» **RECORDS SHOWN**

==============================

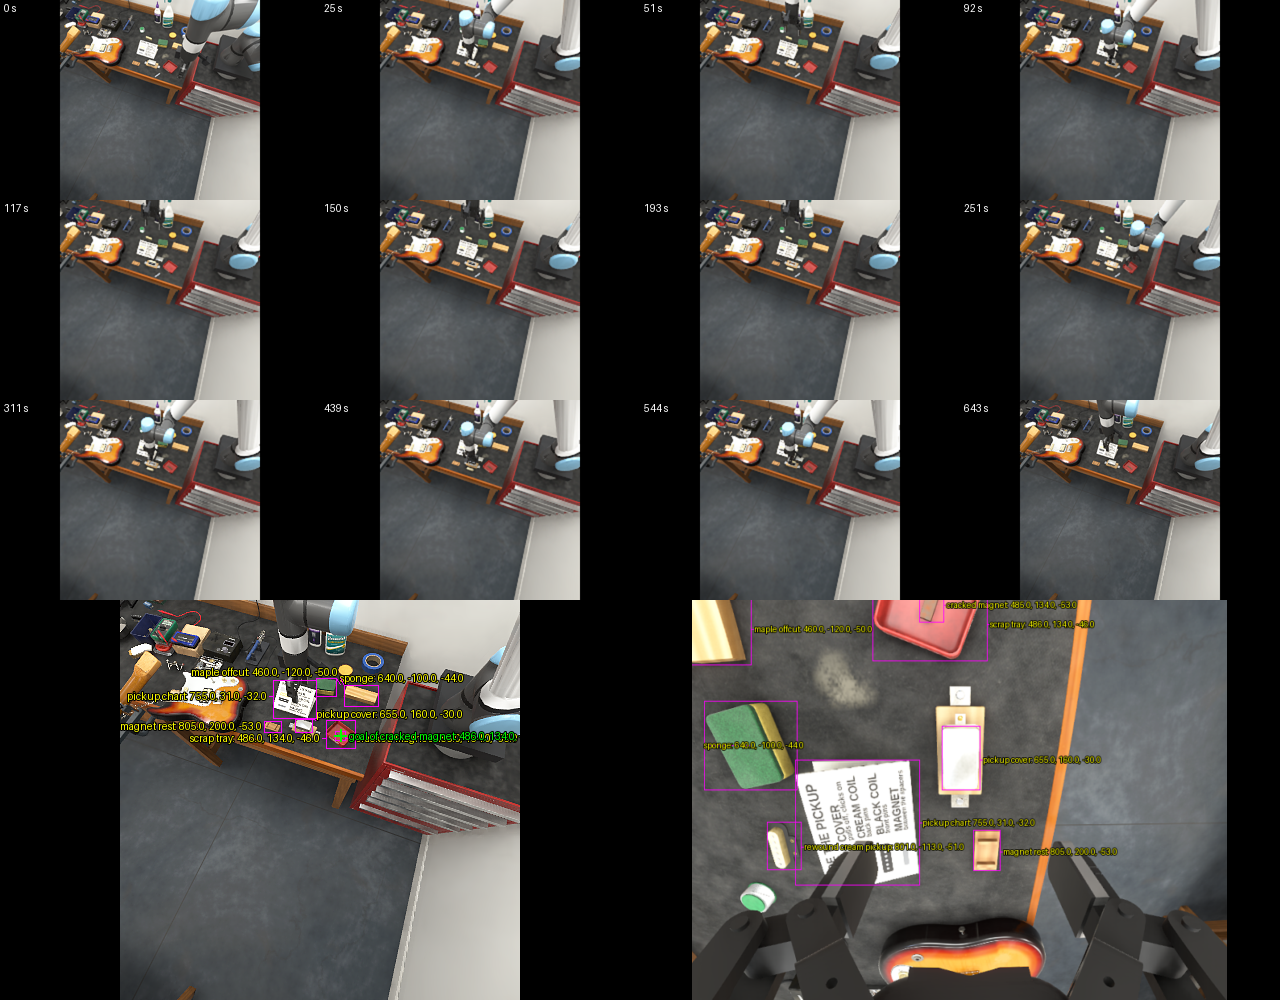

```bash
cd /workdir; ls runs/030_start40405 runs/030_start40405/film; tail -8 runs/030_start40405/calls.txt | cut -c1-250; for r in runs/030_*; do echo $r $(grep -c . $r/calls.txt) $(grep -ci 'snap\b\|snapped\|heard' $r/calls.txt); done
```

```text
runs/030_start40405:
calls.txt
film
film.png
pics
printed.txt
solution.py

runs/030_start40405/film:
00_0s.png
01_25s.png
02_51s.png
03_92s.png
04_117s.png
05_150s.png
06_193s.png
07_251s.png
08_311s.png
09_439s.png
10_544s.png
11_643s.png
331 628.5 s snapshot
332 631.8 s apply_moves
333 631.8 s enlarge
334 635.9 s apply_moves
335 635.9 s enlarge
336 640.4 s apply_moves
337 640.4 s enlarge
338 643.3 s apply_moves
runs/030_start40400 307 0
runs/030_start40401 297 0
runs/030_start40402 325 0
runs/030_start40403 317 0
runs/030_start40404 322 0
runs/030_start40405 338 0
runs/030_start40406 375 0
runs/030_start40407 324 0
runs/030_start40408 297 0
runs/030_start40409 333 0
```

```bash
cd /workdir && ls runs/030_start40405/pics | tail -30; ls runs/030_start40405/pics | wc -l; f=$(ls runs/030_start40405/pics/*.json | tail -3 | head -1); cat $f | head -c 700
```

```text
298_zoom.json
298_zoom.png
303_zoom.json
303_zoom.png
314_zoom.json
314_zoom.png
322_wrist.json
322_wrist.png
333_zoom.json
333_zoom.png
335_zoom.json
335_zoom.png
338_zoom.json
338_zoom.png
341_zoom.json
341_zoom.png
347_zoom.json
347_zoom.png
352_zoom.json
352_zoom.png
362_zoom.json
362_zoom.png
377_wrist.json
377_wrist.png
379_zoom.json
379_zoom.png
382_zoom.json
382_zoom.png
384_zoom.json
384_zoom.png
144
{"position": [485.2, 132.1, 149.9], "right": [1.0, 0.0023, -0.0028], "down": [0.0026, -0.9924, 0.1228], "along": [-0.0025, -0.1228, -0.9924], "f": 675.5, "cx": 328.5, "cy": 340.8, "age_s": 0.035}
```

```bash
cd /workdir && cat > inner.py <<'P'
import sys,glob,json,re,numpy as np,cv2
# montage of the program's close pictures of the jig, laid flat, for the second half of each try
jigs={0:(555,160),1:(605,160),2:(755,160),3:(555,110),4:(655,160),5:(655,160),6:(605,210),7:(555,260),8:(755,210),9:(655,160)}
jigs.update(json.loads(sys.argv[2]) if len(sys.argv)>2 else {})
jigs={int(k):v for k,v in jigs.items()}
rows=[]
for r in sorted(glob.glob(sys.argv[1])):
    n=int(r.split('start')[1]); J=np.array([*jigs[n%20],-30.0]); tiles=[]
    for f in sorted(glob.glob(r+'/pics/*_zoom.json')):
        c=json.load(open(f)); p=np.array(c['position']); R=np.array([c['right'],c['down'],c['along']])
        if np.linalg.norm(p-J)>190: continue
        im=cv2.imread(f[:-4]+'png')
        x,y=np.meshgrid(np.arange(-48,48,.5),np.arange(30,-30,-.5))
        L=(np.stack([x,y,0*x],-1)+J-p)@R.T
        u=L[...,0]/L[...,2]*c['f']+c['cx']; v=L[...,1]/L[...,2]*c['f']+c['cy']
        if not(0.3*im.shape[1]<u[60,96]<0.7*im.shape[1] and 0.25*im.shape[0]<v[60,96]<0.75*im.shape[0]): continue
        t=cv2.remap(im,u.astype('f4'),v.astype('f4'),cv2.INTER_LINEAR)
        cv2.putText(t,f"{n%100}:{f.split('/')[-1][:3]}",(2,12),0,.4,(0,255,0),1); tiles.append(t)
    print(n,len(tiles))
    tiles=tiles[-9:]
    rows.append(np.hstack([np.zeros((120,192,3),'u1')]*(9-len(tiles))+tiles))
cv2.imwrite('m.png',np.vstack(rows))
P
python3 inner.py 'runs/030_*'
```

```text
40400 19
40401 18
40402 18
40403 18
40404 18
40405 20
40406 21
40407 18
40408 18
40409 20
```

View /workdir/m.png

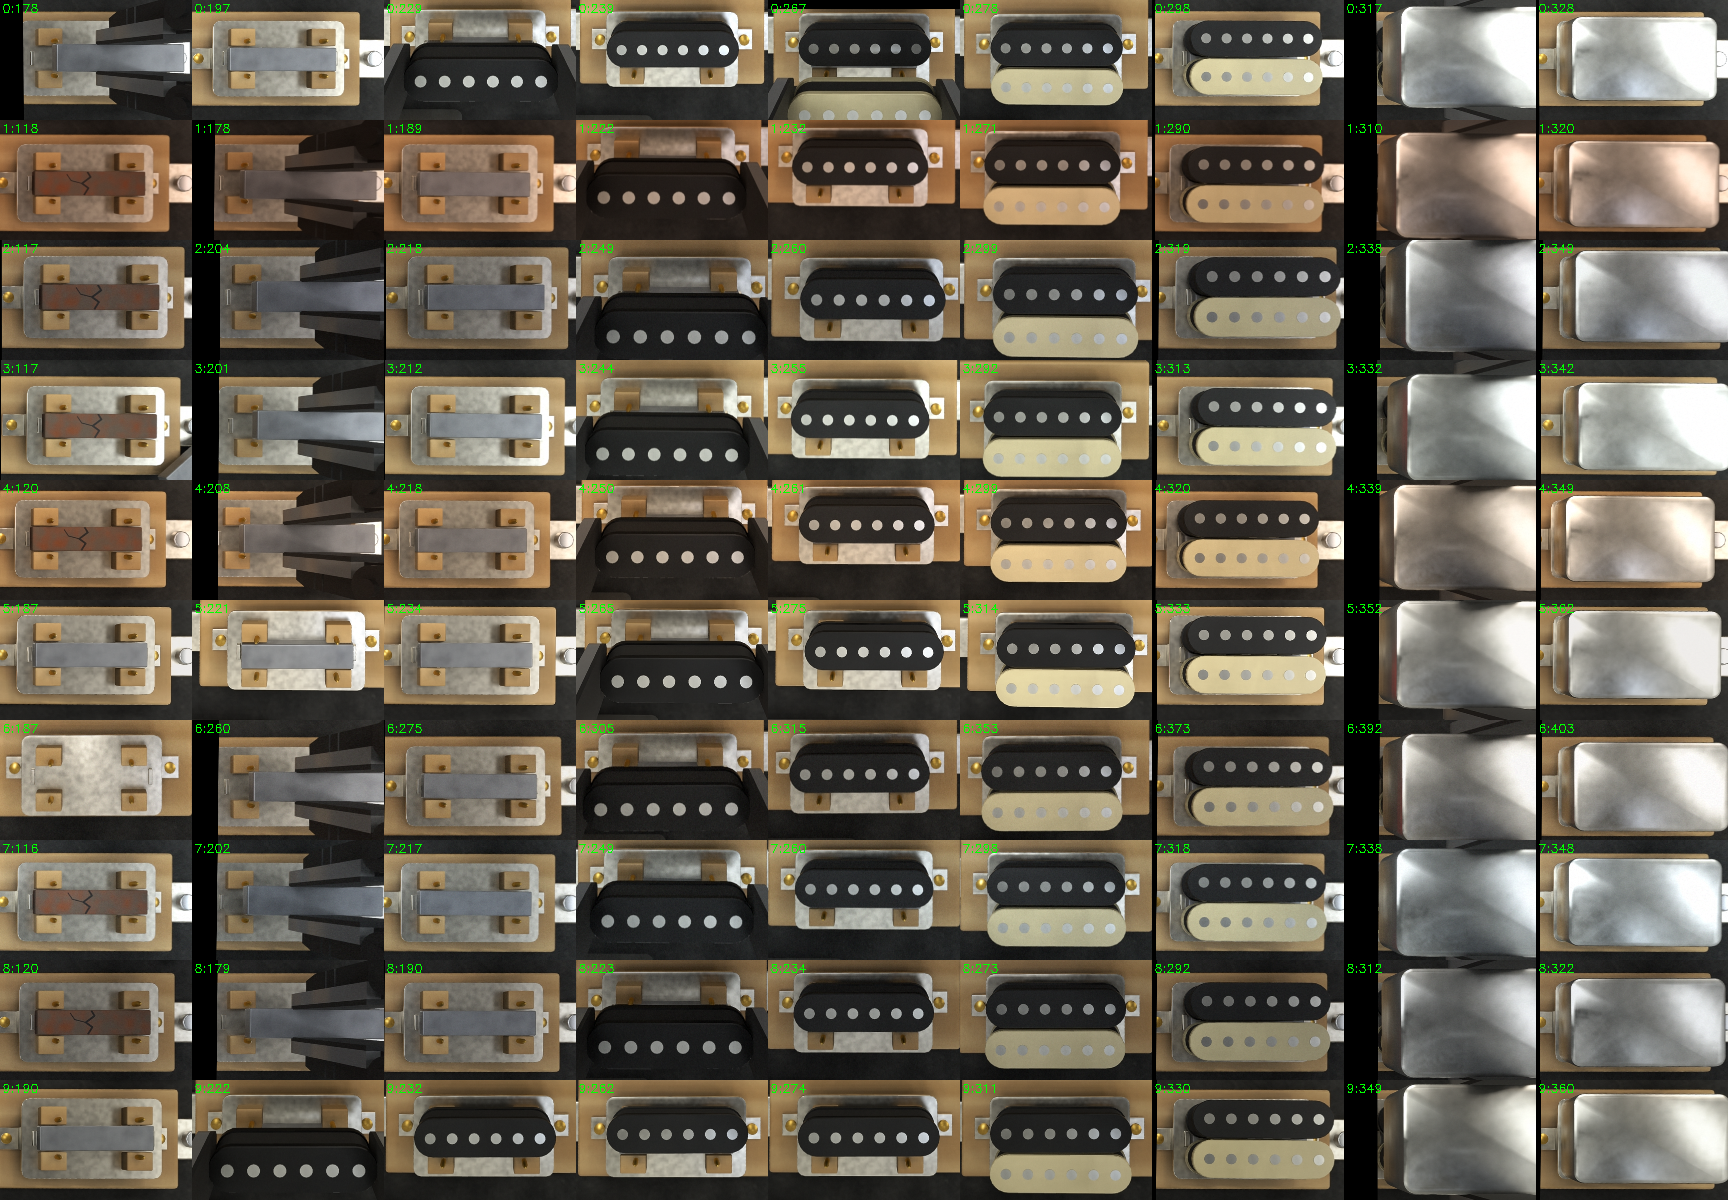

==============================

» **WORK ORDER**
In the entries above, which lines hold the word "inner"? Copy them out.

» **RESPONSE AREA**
cd /workdir && cat > inner.py <<'P'
python3 inner.py 'runs/030_*'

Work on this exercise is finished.